Hai appena ricevuto un’offerta di lavoro interessante, tutto sembra perfetto fino al momento in cui vedi quella clausola: “La retribuzione è coperta da patto di riservatezza”. Cosa significa esattamente? Puoi negoziare questa condizione? E soprattutto, quali sono i tuoi diritti nel momento in cui la firmi?

Negli ultimi anni gli accordi di non-divulgazione (NDA) sugli stipendi sono diventati sempre più comuni, specialmente in aziende di medie e grandi dimensioni, multinazionali e startup. La pratica nasce con l’intento dichiarato di proteggere informazioni sensibili aziendali, ma nella pratica crea una zona grigia dove i diritti del lavoratore non sempre sono chiari. Dopo vent’anni passati come direttore amministrativo in una cooperativa sociale, ho visto come questa dinamica possa incidere sulla trasparenza salariale e sulle possibilità reali di contrattazione.

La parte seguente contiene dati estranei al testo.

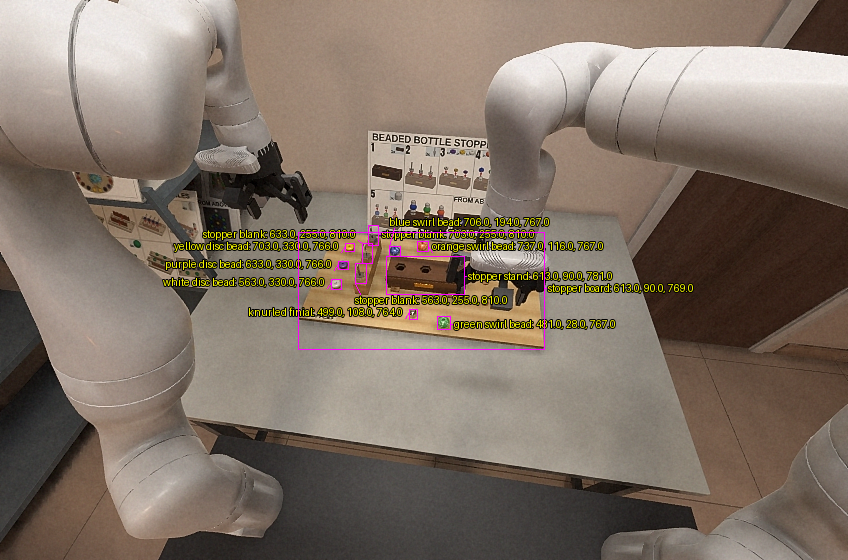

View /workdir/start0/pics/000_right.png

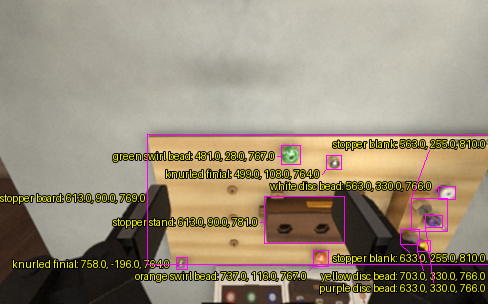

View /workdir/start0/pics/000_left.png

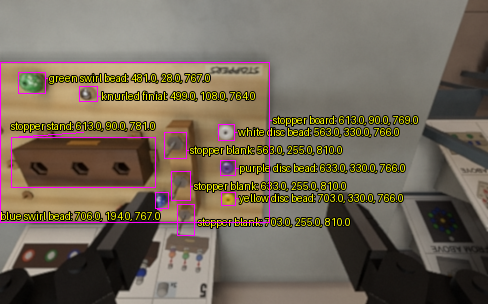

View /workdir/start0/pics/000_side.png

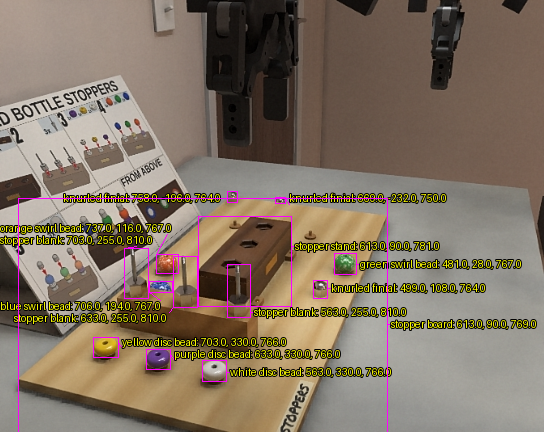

Cosa dice la legge italiana su questi patti

La buona notizia è che l’ordinamento italiano non vieta esplicitamente gli accordi di riservatezza sul compenso. La cattiva notizia è che non li regola nemmeno chiaramente. Siamo in una zona dove il principio generale della Contrattazione collettiva e i diritti costituzionali si scontrano con la libertà contrattuale privata.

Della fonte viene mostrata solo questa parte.